Nella tradizione cristiana i vangeli canonici e apocrifi appartengono anch’essi al genere del racconto celebrativo. La questione letteraria dei vangeli iniziò a partire dal 1919 sulle ricerche di K. L. Schmidt, il quale definì «pericopi» le piccole unità di tradizione a carattere astorico (in particolare la fonte Q dei detti di Gesù), su cui innescare l’intero progetto narrativo. La critica delle forme successiva stabilì che tali unità pre-evangeliche avrebbero seguito leggi stilistiche strutturali precise (lo studio delle forme). Essa distingue il metodo costruttivo di Dibelius dal metodo analitico di Bultmann. Dibelius distingue il materiale narrativo35 in paradigma (breve narrazione culminante con un detto di Gesù), novella (narrazione più ampia), leggenda (narrazione a finalità edificante come i paradigmi, imperniata sulla santità dell’eroe). Alcuni testi conserveranno varianti mitiche (Mc 9, 2-8): Marco e Giovanni propongono una rappresentazione mitica di Gesù in cui il segreto messianico e il logos preesistente sono rispettivamente formule di derivazione giudaica e greca. L’approccio analitico di Bultmann definisce le forme a partire dall’analisi dei testi, distinguendoli in racconti di prodigi, storie, leggende e detti di varia natura. Infine, l’opera di Berger approfondirà lo studio delle forme, includendovi la storia della tradizione (la trasmissione del materiale) e la critica della composizione (che studia la formazione dei vangeli e delle lettere).

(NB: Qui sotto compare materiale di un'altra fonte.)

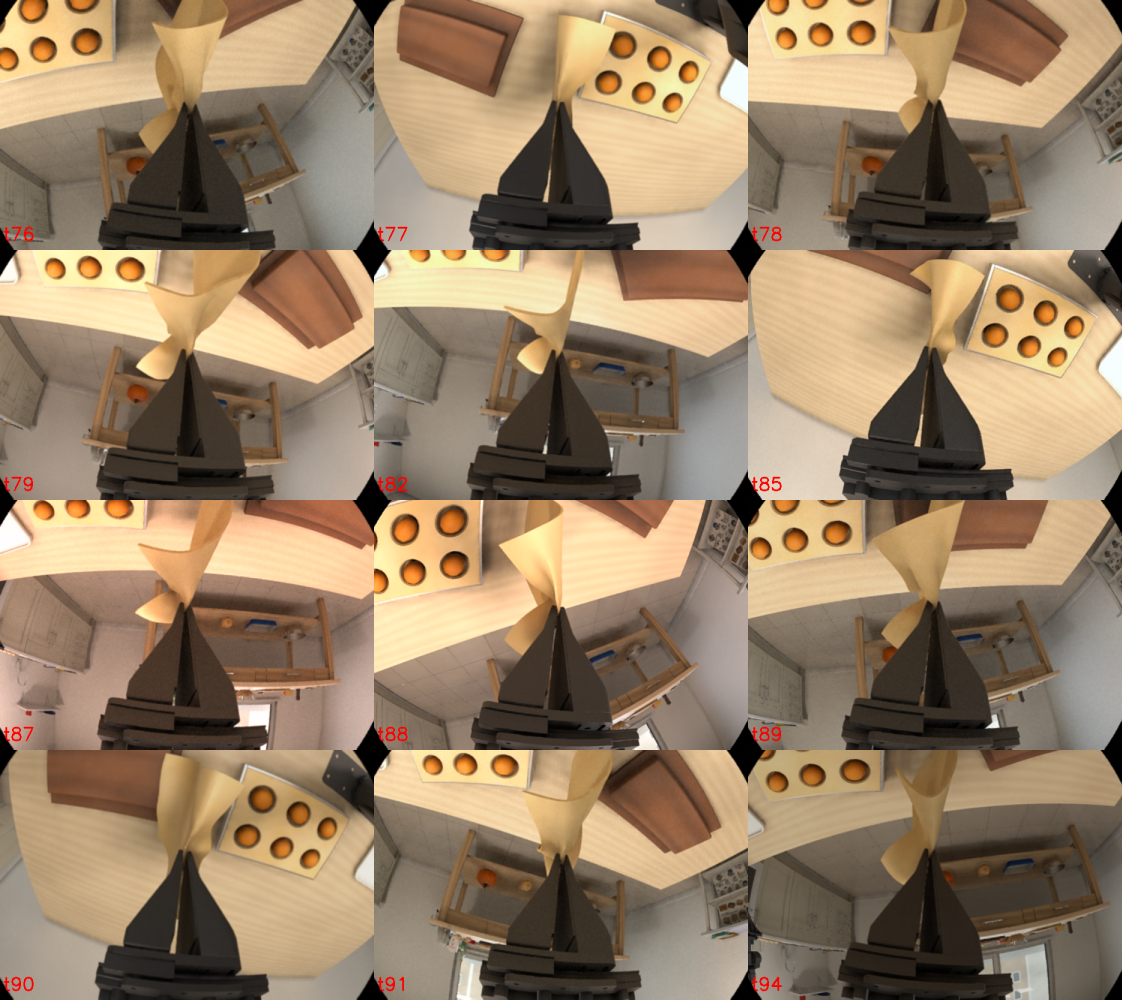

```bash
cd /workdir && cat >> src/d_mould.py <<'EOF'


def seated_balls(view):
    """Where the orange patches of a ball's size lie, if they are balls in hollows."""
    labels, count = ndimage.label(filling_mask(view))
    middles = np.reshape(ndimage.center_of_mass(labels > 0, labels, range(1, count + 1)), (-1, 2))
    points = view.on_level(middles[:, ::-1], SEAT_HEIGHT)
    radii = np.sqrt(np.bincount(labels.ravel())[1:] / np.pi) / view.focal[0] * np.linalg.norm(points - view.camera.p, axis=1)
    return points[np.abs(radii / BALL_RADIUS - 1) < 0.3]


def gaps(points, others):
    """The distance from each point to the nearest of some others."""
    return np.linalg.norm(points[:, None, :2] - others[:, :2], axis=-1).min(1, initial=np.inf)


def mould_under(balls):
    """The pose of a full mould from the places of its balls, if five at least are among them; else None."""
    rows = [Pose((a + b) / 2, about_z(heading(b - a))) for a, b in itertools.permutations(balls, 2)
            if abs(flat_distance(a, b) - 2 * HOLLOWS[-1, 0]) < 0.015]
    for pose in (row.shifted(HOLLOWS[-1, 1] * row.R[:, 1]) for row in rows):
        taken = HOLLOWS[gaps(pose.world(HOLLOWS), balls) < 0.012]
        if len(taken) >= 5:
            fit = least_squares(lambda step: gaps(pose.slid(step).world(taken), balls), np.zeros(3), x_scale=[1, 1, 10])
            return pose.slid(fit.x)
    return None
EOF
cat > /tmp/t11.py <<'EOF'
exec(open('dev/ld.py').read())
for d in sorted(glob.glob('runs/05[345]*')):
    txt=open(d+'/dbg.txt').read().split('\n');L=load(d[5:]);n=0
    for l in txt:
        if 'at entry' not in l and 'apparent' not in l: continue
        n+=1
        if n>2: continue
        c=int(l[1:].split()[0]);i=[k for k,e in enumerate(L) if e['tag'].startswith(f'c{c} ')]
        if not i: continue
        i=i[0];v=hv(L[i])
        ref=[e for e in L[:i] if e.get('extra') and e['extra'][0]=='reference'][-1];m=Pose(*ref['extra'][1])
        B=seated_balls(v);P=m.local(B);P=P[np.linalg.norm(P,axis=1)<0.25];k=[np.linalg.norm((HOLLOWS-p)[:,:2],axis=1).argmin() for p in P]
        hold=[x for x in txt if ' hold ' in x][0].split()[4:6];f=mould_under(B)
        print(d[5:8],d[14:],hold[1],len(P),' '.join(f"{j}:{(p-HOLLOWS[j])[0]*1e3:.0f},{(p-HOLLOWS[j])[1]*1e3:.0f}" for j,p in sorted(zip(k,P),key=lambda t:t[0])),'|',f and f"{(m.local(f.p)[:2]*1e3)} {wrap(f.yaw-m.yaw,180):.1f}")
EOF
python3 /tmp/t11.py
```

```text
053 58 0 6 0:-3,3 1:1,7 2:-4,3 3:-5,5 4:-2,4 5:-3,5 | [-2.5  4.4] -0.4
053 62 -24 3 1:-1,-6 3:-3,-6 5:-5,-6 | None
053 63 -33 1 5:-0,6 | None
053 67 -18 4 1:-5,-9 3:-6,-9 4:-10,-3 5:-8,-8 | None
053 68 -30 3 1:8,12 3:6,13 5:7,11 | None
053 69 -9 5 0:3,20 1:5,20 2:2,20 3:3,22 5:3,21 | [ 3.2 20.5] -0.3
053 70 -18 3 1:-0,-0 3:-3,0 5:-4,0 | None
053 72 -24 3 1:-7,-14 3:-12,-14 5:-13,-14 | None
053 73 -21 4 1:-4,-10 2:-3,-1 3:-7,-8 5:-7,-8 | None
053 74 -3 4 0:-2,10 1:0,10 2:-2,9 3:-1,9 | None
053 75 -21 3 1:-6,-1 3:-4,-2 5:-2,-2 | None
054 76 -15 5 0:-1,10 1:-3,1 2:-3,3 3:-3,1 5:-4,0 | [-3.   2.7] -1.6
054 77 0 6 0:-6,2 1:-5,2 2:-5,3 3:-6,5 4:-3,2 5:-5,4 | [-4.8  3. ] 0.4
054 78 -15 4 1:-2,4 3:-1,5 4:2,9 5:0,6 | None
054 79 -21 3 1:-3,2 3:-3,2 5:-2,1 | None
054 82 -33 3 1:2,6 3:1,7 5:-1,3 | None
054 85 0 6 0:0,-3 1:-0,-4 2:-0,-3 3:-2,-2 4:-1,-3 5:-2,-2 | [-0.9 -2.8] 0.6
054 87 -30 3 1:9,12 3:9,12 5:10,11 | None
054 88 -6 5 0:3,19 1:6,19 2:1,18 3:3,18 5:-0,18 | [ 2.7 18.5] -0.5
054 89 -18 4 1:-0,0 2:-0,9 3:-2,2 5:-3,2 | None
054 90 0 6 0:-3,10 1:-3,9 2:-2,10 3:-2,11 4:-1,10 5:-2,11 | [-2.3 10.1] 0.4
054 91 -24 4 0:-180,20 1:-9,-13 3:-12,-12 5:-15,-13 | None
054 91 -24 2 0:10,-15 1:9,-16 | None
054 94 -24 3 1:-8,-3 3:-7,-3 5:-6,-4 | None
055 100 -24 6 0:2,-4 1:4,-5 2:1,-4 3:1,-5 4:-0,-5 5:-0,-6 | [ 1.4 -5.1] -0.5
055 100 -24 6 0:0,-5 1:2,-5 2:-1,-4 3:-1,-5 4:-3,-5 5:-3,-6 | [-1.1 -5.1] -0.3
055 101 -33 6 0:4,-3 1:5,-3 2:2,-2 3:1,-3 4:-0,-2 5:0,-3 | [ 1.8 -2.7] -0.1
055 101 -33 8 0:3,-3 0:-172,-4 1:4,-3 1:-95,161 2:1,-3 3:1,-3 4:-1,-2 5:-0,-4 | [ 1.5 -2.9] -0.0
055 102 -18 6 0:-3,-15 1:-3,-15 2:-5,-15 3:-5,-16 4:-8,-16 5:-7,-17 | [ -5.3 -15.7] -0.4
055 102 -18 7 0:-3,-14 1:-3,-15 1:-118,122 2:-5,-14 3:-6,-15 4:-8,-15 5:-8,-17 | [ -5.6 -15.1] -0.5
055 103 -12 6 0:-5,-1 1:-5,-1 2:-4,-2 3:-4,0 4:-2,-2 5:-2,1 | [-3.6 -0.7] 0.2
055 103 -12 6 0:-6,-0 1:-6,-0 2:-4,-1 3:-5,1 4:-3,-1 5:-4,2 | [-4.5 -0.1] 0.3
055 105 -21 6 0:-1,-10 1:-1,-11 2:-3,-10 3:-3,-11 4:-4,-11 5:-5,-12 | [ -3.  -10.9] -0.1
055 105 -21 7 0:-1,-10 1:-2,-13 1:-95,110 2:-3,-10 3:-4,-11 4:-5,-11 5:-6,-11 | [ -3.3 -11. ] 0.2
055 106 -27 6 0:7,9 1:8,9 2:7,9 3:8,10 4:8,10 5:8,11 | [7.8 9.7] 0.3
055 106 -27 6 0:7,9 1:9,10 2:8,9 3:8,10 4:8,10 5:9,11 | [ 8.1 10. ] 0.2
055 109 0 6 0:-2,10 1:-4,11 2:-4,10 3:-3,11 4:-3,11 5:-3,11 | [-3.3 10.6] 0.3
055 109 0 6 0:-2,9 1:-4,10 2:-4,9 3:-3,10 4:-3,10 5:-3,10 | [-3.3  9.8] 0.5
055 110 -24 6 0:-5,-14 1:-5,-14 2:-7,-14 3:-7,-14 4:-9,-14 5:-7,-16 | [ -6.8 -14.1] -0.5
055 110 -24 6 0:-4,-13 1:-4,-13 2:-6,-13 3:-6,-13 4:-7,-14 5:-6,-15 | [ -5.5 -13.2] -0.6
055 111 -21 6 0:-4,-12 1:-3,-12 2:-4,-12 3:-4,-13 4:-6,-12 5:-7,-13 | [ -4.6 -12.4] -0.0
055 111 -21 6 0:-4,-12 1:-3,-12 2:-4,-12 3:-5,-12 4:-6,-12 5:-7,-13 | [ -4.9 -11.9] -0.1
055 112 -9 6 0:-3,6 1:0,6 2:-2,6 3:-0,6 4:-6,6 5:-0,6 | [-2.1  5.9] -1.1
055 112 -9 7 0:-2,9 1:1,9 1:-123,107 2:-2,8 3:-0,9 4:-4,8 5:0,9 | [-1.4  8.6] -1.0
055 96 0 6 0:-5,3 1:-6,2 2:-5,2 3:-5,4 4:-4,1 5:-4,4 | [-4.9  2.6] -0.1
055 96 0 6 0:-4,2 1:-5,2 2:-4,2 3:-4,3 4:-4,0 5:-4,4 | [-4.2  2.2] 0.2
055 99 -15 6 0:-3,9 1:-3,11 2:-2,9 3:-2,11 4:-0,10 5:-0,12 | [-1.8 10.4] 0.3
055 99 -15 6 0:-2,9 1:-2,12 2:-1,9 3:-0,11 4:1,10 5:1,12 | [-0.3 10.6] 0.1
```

Questi i maggiori sviluppi della critica letteraria cristiana, alla cui origine non bisogna dimenticare l’anomalia lessicale che il vangelo interpone a coincidenza tra la comunicazione orale e il racconto scritto. L’origine greca del termine (euangelion) designava infatti l’annuncio in sé o l’inizio di una nuova era (prima del cristianesimo la propaganda imperiale lo aveva utilizzato nelle iscrizioni per inaugurare l’anno del dio Augusto)36 e non prescriveva alcun tipo di genere letterario. Il passaggio dall’annuncio al genere letterario avvenne tramite l’attività di Marcione che concepì come vangelo l’edizione riveduta di Luca, la quale avrebbe mostrato l’annuncio di Gesù purificato dalla teologia giudaica. Dalla fine del II secolo il termine indicherà un vero e proprio genere letterario. Il dibattito sulle influenze che incorrono sul genere Vangelo continua fino a oggi, proponendo ipotesi differenti. Vangeli canonici e apocrifi inaugurano in ogni caso una critica letteraria, il cui scopo si rivolge soprattutto ad agglomerarne il contenuto per generi e temi, anziché a concepirli secondo una specifica critica del racconto.

Abbiamo fin qui illustrato il modo in cui il testo sacro possa favorirne lo sviluppo, a partire dal mito fino ad arrivare ai racconti omiletici. É dunque evidente che il principio narrativo percorra l’intero iter di redazione del testo, canonico o apocrifo che sia, al di là dello stile di retorica formale. In tal modo, la disposizione letteraria ad opera di narratori non letterati escogita strutture dell’azione e complessità ermeneutiche, il cui metodo non sottragga il testo alla storia e mantengano inalterata la relazione tra il piano lessicografico e quello narrativo.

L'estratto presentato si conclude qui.